Не выдержав напряженности момента, Михаил Бог ринулся к микрофону. Выхватив из ослабелых ветеранских рук орудие пропаганды, он громоподобно возопил:

— Люди, доколе вы будете бесстыдны? Доколе вы будете верить всяким Досифеям и иже с ними, а меня, вашего Бога, не замечать! Ведь скоро, прискачет скоро конь бледный, имя которому Смерть, скоро будут взломаны семь печатей, вострубят семь труб и семь всадников вздыбят коней над бездной… А пока это не случилось, жертвуйте, добросовестные граждане вашему Богу, а кто не пожертвовал, тот не покается!

Тут Михаил, ловко скинув с себя обтерханную кепчонку, двинулся по рядам с призывом: «Жертвуйте на избирательную кампанию в мэры всего города и всей земли. И пусть ваше будет Царствие Небесное!»

Однако по одному указательному движению кавказских усиков к агитатору подскочили дюжие охранники в униформе.

Плечистая девица, опомнившись, взмахнула транспарантом, студия потрясенно захлопала, роняя приготовленную к пожертвованию мелочь и прочувствованные слезы.

Михаила Бога выволокли вон, Вениамину Прокофьевичу вернули отнятый микрофон, и он хладнокровно продолжил:

— Несмотря на экспансивное выступление свидетеля, его словам безусловно можно верить. А что из Кукушкиной медик никакущий, я могу самолично подтвердить, как пострадавший от ее искусственного дыхания вплоть до синяков и до потери этого самого дыхания.

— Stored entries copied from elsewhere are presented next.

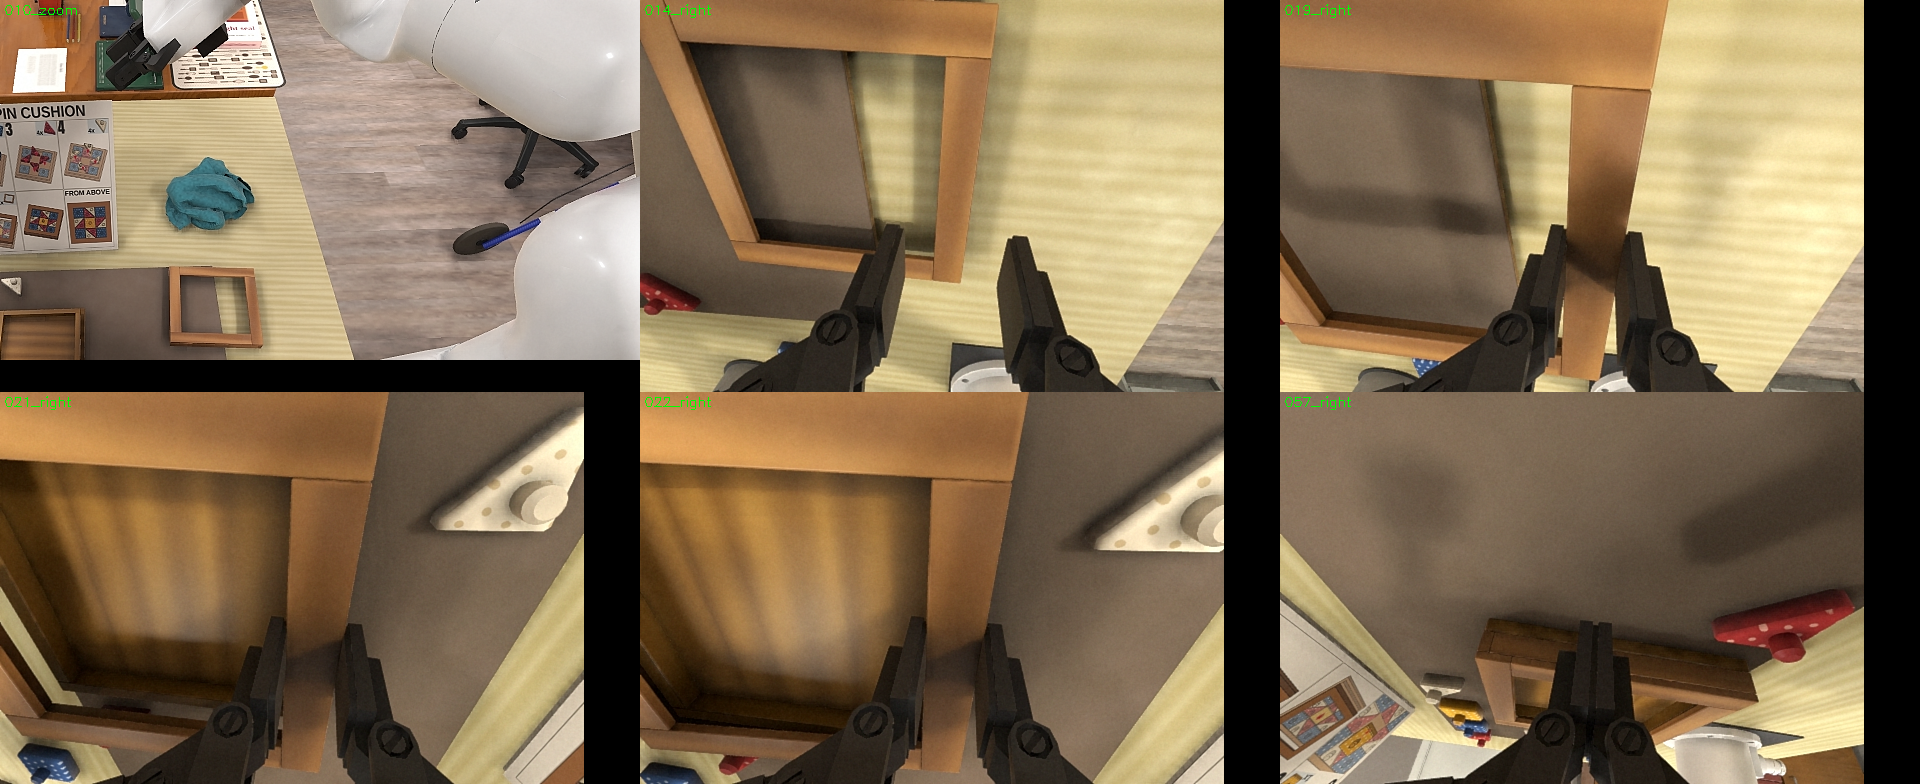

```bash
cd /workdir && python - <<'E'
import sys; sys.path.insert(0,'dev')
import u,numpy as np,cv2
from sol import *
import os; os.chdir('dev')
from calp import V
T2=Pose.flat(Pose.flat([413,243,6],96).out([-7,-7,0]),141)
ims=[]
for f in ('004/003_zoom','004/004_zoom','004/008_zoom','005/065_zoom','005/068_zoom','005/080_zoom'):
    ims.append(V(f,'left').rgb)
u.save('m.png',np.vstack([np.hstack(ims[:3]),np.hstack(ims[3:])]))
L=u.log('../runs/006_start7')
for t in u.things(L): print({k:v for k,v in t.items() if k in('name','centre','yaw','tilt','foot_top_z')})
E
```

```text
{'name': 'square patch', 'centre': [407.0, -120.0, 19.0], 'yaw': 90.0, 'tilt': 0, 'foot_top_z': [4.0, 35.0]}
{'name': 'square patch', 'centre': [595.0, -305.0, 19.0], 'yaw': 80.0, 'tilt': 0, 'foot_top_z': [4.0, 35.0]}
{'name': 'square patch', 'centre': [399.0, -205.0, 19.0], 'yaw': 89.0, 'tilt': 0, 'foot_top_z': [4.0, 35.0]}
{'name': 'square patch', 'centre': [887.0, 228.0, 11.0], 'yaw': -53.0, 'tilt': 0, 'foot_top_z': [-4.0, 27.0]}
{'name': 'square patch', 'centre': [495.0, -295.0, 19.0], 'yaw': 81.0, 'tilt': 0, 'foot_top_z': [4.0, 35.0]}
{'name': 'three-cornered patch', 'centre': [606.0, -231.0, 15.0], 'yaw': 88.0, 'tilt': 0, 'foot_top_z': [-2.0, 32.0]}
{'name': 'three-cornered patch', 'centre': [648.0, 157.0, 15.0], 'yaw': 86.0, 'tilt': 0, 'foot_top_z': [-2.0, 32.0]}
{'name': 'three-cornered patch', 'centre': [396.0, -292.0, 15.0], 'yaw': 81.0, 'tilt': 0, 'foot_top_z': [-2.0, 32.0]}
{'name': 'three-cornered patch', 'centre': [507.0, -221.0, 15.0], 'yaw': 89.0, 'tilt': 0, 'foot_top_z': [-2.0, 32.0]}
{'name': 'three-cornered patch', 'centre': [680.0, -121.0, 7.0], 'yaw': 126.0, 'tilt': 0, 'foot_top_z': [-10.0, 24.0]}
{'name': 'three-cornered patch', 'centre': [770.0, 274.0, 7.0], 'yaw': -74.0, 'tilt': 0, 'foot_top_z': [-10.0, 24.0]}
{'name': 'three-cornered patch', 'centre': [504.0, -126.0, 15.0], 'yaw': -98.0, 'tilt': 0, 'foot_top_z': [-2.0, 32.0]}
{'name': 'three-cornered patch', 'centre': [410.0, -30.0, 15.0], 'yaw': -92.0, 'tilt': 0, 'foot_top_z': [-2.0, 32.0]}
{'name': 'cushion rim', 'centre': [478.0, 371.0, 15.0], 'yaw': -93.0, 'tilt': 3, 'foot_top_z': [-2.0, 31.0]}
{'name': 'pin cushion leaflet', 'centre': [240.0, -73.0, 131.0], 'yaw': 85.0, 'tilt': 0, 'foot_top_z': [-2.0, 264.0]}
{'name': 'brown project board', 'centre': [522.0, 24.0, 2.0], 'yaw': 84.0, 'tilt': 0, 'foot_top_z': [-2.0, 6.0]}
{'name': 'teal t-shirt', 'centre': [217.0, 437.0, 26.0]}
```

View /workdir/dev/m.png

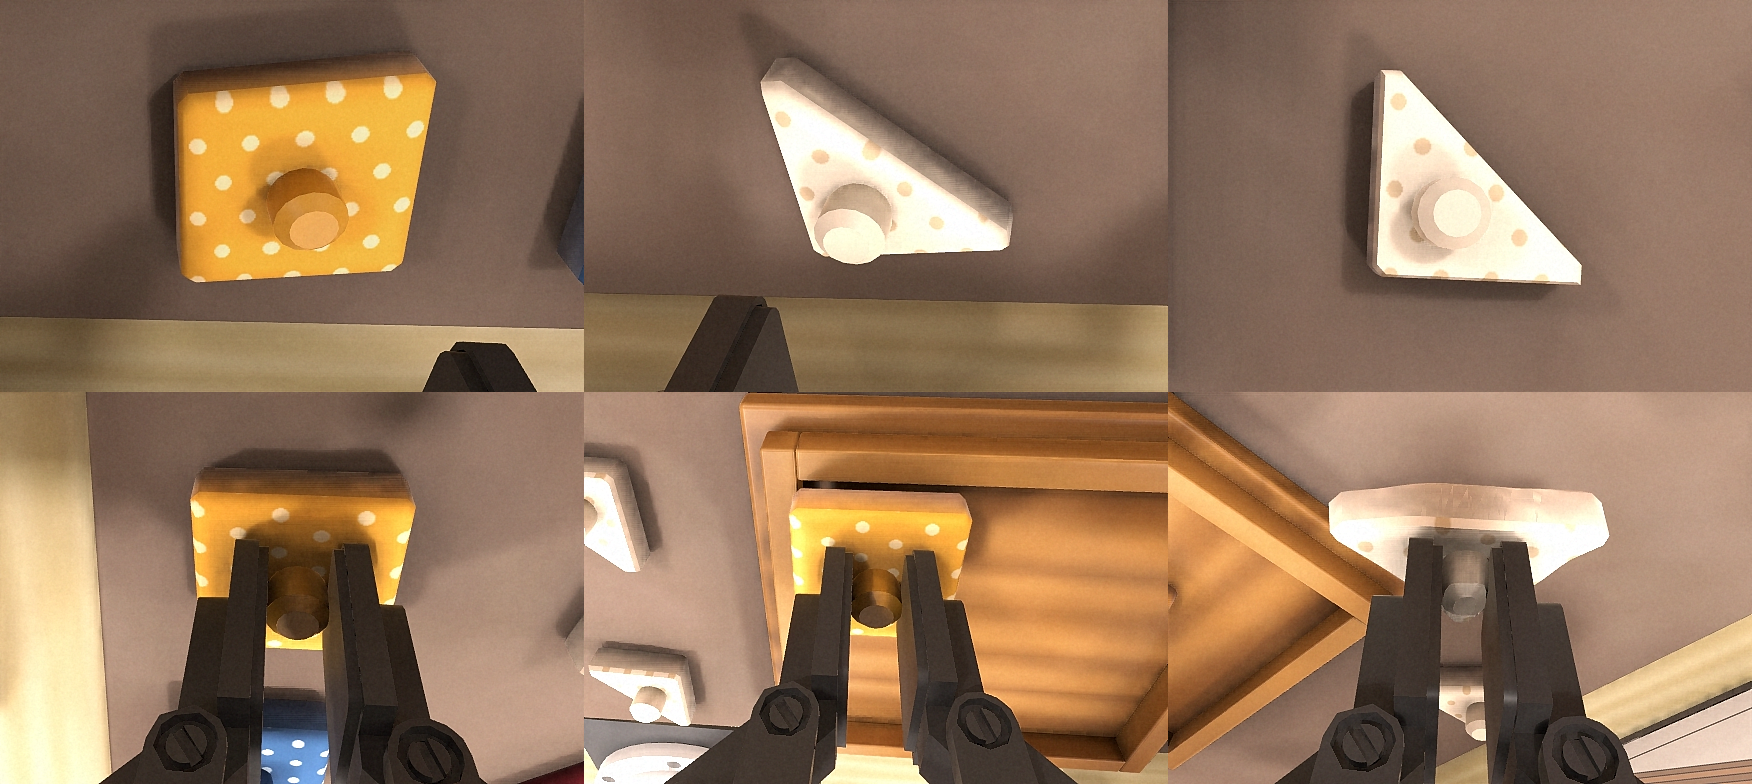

Если в студии найдутся желающие, я продемонстрирую им интимные последствия оказанной мне помощи… — Вениамин Прокофьевич принялся снимать с себя рубашку, однако был остановлен предостерегающим шевелением кавказских усиков.

— Мы вам верим, — произнес Оганезов. — У вас все?

— Как это все! — возмутился ветеран. — Я только начал! А что касаемо нашей Досифеи, то про нее известно, что, будучи всего три дня замужем за Владимиром Кукушкиным, да еще и неформально, без государственной регистрации отношений, она похитила у него паспорт его бывшей жены и ее честное имя.